Black can maintain lack of clarity with 6...Nf6!? 7.Nf7 Qe7 8.Nxh8 Bxe6, however, or 6...Bb4+ 7.c3 Bc5 8.Nf7 Qf6 9.Be3 Bxe6 10.Nxh8 Bxe3 11.fxe3 Qh4+ 12.g3 Qh6 13.Qd2 Nd7 14.c4 Ne5 15.Be2 dxc4 16.Nc3 Nd3+ 17.Bxd3 exd3 (Makarov). Also possible is 6...Nc6!? (Moll) 7.Nf7 Qf6 8.Nxh8 Bc5 9.Be3 Bxe3 10.fxe3 Bxe6 with compensation.

=== 4.exf5 ===
After the more positional 4.exf5, regarded as the best continuation by Steinitz, a typical continuation is 4...e4 5.Ng5 Bxf5 (5...Nf6 has been advocated by Jim West, and is best met by 6.f3!) 6.Nc3. White is regarded as having a slight advantage after 6...Nf6 7.f3 (Sozin), or 6...d5 7.f3 when Black must sacrifice a pawn to disrupt White's development with 7...e3!? (Kosten). Modern chess engines have shown that this ultimately leads to fine play for White as well.

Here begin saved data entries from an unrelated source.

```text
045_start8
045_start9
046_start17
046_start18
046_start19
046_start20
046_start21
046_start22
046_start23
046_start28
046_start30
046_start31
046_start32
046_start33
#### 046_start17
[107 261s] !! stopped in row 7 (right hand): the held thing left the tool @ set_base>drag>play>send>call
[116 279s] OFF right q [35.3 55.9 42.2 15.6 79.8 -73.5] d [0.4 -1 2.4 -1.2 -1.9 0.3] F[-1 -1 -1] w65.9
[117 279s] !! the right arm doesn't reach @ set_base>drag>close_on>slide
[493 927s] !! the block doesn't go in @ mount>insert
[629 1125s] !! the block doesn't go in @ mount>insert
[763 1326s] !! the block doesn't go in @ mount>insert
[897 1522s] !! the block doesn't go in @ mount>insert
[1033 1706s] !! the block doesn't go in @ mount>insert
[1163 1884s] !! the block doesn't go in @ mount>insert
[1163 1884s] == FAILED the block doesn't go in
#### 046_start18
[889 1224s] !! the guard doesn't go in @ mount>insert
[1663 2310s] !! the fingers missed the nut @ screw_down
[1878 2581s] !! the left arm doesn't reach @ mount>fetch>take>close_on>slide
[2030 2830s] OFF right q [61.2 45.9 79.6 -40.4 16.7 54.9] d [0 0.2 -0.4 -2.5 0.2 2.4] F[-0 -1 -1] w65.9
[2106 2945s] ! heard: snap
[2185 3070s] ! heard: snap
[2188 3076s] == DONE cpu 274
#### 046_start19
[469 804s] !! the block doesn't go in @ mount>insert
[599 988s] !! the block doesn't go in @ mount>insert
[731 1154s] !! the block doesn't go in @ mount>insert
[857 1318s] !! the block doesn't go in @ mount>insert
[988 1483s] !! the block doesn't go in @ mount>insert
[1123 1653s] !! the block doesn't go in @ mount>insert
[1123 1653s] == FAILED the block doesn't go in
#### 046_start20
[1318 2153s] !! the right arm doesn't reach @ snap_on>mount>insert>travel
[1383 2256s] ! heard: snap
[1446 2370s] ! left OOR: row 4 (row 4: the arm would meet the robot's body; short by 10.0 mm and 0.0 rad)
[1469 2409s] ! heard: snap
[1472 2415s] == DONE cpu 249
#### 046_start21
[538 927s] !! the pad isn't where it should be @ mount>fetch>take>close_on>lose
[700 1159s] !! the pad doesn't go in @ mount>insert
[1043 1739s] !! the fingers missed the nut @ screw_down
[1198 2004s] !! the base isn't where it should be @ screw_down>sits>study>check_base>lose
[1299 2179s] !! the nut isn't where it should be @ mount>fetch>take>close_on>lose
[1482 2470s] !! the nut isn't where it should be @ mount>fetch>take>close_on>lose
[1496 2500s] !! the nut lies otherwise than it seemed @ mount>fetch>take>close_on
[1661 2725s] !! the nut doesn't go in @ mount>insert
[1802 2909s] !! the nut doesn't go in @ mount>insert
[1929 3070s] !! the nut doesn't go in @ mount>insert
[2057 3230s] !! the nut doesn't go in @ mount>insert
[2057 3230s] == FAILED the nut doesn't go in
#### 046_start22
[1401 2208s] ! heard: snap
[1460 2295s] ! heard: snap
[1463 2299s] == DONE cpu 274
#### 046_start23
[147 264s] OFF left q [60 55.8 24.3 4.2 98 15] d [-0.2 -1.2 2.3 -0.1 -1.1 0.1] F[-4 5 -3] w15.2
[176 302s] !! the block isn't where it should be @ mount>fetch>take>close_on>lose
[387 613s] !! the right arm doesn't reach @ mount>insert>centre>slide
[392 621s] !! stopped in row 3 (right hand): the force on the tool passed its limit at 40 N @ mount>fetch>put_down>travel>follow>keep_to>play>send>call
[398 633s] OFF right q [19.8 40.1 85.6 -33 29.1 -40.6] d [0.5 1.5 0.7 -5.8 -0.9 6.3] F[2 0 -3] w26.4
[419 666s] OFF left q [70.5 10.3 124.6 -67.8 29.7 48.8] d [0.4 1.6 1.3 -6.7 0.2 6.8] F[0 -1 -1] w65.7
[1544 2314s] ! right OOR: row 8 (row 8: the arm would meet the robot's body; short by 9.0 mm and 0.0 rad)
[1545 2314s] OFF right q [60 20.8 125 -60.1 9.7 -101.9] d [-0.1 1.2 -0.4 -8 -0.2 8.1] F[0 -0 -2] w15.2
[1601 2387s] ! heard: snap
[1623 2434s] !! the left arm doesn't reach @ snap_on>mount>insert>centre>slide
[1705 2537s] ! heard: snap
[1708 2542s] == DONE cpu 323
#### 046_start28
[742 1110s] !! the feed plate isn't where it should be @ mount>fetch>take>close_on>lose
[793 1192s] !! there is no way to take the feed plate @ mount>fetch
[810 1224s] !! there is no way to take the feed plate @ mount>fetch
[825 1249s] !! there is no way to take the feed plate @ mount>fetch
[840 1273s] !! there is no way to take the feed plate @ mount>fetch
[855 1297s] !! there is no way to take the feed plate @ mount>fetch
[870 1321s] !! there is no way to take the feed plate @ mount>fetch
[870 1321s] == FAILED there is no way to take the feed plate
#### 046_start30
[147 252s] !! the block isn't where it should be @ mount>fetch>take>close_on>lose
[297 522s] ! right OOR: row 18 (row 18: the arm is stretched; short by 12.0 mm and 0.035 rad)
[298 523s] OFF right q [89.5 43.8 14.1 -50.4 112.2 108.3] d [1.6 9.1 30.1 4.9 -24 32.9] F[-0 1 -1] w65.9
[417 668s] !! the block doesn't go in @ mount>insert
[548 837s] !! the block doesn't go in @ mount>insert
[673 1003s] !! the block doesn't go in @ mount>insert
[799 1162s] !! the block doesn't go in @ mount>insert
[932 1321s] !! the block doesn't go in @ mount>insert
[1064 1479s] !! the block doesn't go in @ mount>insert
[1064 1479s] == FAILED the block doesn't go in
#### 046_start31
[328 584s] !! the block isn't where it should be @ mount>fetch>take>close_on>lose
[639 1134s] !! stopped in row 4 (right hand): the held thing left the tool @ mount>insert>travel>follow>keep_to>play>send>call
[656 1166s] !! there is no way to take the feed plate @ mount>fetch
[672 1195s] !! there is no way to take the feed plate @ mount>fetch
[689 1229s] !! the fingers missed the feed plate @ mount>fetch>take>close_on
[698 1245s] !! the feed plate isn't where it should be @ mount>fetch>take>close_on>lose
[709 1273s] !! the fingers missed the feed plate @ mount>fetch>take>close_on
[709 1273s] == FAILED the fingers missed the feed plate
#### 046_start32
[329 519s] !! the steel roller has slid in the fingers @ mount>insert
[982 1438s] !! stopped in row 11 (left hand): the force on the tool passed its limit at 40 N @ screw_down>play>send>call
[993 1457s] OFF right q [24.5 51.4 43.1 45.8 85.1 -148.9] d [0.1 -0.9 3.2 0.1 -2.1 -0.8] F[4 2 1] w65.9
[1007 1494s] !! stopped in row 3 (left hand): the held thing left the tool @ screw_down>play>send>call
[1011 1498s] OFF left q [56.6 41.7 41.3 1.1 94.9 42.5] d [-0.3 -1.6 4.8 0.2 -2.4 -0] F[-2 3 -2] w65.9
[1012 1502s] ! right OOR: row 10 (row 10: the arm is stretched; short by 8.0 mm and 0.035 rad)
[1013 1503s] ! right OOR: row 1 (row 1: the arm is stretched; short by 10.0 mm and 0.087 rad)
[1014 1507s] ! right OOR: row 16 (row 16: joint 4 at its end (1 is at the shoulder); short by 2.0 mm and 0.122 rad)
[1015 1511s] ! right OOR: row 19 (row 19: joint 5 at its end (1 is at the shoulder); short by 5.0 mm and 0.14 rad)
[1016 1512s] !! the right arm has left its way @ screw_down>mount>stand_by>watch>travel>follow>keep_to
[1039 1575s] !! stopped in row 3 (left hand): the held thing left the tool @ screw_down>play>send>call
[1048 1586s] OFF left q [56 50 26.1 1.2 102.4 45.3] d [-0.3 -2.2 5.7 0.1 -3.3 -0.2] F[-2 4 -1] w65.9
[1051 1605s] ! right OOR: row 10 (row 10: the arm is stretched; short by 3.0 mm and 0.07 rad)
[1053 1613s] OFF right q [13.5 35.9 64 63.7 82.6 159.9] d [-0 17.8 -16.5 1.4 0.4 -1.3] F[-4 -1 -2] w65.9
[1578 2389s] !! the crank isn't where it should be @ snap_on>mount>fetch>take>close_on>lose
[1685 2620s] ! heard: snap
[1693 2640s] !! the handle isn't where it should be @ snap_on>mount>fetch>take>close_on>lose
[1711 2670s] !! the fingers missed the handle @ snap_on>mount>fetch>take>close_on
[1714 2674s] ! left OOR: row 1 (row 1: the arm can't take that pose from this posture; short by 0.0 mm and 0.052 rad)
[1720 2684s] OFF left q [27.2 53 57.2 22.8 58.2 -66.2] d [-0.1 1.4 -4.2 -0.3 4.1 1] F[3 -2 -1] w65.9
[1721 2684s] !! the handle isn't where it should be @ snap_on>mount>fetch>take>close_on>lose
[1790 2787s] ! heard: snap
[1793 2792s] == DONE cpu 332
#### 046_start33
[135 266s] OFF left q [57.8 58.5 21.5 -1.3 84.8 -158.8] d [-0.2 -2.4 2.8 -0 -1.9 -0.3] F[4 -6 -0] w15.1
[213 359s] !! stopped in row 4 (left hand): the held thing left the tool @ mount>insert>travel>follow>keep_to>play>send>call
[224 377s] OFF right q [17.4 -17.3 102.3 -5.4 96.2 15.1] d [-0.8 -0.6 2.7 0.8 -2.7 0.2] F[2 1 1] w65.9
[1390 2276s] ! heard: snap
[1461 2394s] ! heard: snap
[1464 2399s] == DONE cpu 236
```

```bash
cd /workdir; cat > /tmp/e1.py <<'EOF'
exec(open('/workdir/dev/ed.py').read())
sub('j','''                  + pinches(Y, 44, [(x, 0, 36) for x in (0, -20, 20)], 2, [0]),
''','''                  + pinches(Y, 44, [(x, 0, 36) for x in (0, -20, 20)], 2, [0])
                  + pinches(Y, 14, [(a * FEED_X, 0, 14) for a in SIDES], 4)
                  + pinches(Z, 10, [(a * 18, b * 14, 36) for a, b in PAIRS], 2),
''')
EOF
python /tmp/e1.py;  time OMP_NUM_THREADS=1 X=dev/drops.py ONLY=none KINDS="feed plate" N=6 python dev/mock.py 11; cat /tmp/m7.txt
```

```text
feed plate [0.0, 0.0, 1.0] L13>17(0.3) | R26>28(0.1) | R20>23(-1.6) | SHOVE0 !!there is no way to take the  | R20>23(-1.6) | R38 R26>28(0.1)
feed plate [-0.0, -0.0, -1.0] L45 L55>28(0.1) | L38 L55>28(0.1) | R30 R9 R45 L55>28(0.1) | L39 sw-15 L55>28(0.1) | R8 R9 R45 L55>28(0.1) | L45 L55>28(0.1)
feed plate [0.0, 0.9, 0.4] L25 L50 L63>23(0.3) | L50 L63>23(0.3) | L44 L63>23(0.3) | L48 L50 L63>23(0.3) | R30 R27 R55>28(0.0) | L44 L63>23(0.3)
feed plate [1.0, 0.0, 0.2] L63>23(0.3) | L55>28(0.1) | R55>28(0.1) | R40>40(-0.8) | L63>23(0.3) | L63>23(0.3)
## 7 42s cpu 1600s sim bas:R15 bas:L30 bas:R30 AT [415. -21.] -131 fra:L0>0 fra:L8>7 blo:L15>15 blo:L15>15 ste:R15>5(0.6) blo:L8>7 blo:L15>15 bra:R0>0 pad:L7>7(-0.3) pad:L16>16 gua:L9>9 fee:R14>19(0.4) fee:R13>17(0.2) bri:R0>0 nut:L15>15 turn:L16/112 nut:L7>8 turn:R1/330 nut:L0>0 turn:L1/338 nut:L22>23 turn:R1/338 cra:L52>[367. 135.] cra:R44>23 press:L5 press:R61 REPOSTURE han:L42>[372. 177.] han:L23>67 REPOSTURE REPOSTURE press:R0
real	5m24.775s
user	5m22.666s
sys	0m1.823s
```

== Black's third-move alternatives ==
Inferior is 3...Bg4, in light of 4.dxe5 Bxf3 (Black cannot recapture since 4...dxe5 5.Qxd8+ Kxd8 6.Nxe5 wins a clean pawn; or, Black can gambit a pawn with 4...Nd7) 5.Qxf3 (or White can obtain an endgame advantage with 5.gxf3 dxe5 6.Qxd8+ Kxd8 7.f4 Maróczy) 5...dxe5 6.Bc4 giving White the advantage of the in an open position as well as a large advantage. Black cannot block the attack on the f7-pawn with the "natural" 6...Nf6? because White wins a pawn with 7.Qb3 (played in the famous "Opera Game", where Morphy as White refrained from taking the b7-pawn and retained a strong initiative after 7...Qe7 8.Nc3). Black does better with 6...Qf6 7.Qb3 Bc5 8.0-0 Bb6 9.a4 a5 10.Nc3 Ne7 11.Be3 Nd7 12.Rad1+/−, or 6...Qd7!? (Maróczy).

== White's third-move alternatives ==
An alternative approach for White is 3.Bc4, delaying d2–d4, or forgoing it entirely, playing d2–d3 instead. The move 3.Bc4 is also White's route to a possible Légal Trap. Some continuations:
- 3...Nc6 transposes to the Semi-Italian Opening.
- 3...f5 is the López Countergambit, which was already analysed in Gottingen Manuscript and played by Ruy Lopez in 1575.
  - 4.d4 transposes to the Philidor Countergambit.
  - Or unique positions can be obtained such as 4.d3 c6!?, possibly followed by ...f5–f4, ...b7–b5, ...a7–a5, and even ...g7–g5 and ...h7–h5, where all black pawns have moved before any piece. Black's best move is likely 4...Nc6 leading to unclear play.
- Or Black can try 3...Be7!? e.g. 4.0-0 (4.c3 is the Steinitz Variation) Nf6 5.Re1 0-0 6.d4 exd4 7.Nxd4 a6.

Against the alternative 3.c3, Black can try 3...f5 (3...Nc6 4.d4 Nf6 transposes to the Ponziani Opening) 4.exf5 Bxf5 5.Qb3 Nf6 6.Ng5 d5 7.Qxb7 Nbd7 8.Qc6 Bd6 with compensation and initiative.